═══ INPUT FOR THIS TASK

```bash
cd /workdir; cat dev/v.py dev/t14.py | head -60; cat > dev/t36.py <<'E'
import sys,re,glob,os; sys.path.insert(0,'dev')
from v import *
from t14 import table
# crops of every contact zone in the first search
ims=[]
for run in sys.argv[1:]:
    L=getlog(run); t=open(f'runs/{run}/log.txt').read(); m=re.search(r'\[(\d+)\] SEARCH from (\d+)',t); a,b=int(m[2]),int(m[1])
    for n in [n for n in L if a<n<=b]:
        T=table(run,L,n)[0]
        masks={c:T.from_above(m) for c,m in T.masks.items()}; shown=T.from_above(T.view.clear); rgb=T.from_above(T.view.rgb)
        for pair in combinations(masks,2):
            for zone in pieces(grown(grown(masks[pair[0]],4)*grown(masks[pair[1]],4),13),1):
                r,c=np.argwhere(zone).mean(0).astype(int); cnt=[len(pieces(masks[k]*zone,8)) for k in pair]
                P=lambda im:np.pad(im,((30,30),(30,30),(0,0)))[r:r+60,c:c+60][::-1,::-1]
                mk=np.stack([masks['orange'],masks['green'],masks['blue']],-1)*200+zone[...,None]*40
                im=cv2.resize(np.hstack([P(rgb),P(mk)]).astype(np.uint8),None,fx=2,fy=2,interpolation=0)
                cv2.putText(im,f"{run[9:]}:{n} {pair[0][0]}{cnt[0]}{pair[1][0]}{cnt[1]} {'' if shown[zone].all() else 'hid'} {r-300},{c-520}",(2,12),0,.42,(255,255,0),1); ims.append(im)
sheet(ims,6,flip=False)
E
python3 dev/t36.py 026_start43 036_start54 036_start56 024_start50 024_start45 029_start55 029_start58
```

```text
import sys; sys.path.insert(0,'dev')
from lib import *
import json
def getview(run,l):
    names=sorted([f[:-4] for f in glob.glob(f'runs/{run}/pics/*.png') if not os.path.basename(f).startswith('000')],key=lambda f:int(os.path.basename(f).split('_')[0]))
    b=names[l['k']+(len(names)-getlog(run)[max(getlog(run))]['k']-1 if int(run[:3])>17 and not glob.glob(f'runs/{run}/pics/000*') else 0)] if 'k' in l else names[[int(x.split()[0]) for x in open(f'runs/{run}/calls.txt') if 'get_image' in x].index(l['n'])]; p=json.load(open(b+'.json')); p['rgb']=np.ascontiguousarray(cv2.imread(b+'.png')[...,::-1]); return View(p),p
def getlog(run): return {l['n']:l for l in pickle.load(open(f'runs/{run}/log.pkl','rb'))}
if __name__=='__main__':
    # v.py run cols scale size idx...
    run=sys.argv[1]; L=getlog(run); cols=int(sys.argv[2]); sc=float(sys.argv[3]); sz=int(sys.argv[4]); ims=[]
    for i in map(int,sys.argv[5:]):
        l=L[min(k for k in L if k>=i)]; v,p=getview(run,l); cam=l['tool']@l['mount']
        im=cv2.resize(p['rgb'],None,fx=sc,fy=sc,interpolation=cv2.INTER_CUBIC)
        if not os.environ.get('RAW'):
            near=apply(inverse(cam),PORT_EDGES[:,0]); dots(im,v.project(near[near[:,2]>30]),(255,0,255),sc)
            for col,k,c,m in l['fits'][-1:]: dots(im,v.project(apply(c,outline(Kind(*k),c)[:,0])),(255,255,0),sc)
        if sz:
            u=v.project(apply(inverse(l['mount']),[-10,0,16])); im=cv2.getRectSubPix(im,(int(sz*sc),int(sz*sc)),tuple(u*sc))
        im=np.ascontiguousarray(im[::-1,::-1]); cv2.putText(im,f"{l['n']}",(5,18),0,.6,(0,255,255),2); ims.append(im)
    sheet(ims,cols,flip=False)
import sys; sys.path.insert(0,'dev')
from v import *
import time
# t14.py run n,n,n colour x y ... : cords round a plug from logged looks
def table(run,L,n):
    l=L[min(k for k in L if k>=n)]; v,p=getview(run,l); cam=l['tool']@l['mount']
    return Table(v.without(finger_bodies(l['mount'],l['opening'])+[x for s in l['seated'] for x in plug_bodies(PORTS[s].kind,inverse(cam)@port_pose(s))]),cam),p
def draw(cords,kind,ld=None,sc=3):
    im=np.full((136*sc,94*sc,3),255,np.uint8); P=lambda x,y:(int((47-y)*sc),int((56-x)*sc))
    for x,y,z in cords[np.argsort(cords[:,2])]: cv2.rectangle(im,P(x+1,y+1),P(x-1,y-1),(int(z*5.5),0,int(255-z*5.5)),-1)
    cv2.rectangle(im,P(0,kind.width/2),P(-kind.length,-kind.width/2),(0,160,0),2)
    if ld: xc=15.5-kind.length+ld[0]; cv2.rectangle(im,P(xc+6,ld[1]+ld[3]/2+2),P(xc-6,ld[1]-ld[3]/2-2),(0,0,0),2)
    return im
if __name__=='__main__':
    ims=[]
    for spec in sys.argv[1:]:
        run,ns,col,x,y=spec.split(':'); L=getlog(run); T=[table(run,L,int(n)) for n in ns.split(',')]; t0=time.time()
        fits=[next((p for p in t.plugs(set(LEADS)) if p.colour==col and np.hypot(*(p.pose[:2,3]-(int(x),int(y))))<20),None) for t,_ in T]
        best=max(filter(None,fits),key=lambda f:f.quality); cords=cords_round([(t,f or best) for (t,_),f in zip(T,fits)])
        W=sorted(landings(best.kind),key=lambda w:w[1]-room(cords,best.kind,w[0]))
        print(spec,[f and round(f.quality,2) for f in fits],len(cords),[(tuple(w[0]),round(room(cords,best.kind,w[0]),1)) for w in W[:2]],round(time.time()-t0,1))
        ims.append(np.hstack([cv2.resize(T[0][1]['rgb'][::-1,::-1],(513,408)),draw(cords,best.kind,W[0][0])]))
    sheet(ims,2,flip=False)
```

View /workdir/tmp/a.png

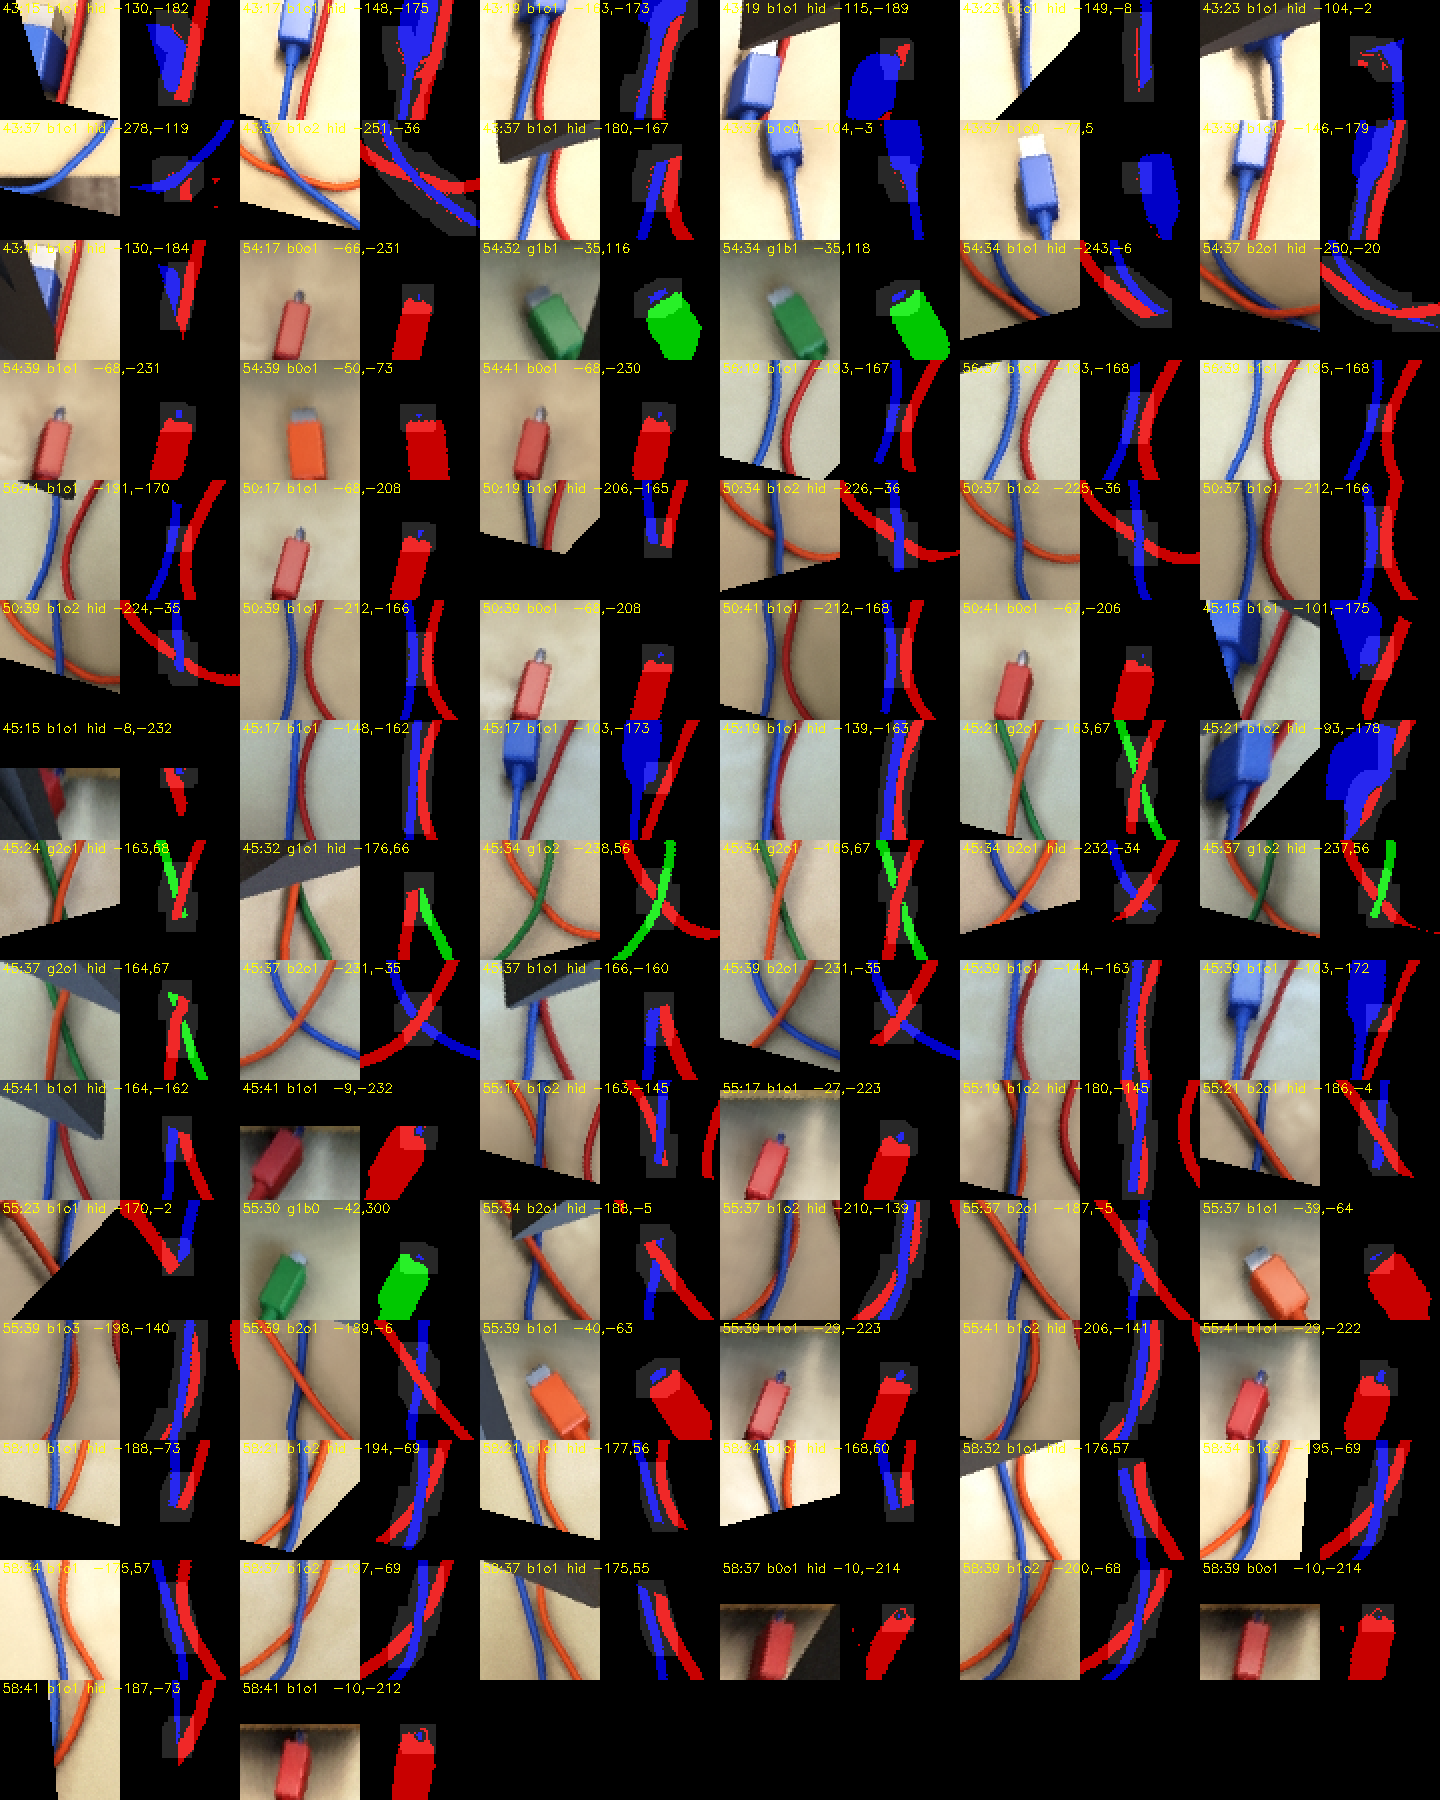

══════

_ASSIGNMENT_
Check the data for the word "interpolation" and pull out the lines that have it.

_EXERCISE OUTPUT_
                im=cv2.resize(np.hstack([P(rgb),P(mk)]).astype(np.uint8),None,fx=2,fy=2,interpolation=0)
        im=cv2.resize(p['rgb'],None,fx=sc,fy=sc,interpolation=cv2.INTER_CUBIC)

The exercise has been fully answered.